Ahmad Aram then pursued a degree in law, but after a while, he abandoned it and turned to medicine. However, this did not hold his interest for long either. In the last year of medical school, he left it and engaged in cultural activities and translation. Alongside Dr. Nasiri, he is one of the founders of the authoring of textbooks in Iran and was active as the Deputy Minister of Education in the 1950s.

Ahmad Aram was one of the first authors of textbooks and educational books who, both independently and with the help of others, authored physics and chemistry high school textbooks. Due to his admiration for Amir Kabir, he named his series of books "Amir Series." Until around 1952, Ahmad Aram wrote nearly forty educational and instructional books.

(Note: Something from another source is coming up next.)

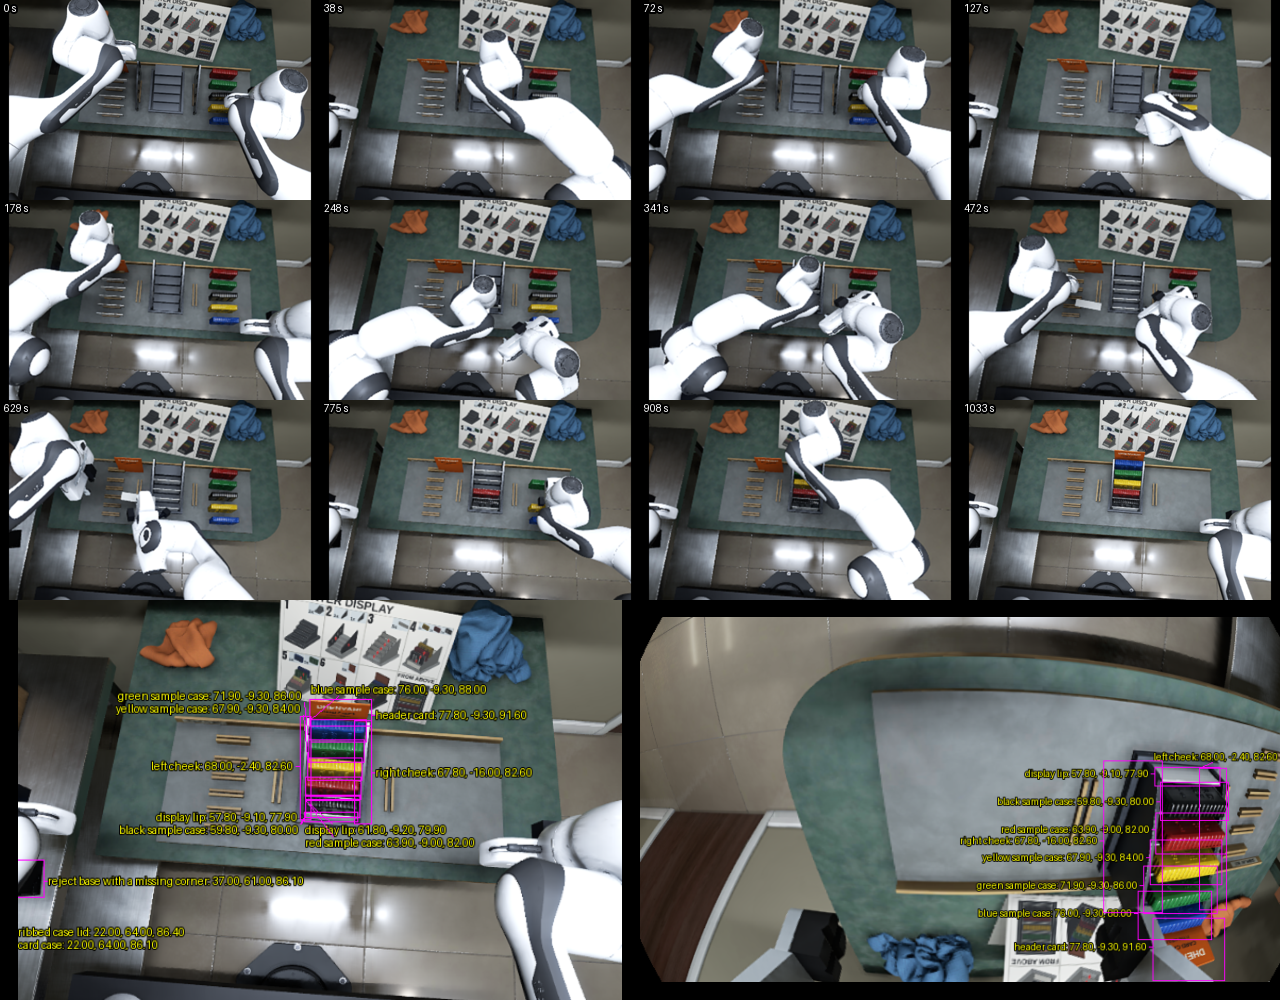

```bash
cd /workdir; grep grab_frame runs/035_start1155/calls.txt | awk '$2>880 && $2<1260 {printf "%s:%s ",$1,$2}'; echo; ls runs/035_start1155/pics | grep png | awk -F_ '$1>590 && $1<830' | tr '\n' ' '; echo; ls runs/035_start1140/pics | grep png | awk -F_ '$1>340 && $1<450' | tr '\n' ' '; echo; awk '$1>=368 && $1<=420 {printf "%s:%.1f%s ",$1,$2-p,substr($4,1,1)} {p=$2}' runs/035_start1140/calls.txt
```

Ahmad Aram is one of the most prolific contemporary translators, translating over one hundred and forty works from English, French, and Arabic. In his translations, he paid attention to finding suitable Persian equivalents for foreign words and avoided using foreign terminology and words. He himself says about this:
I have translated a medical book that is about 1200 pages, and I have tried not to use a single foreign word. Of course, it is a very challenging task, but I have done it.

== Death ==
Ahmad Aram died on April 4, 1998, in the United States and was buried in a ceremony on April 22, after being transferred to Tehran. He was also selected as one of the lasting figures in 2013.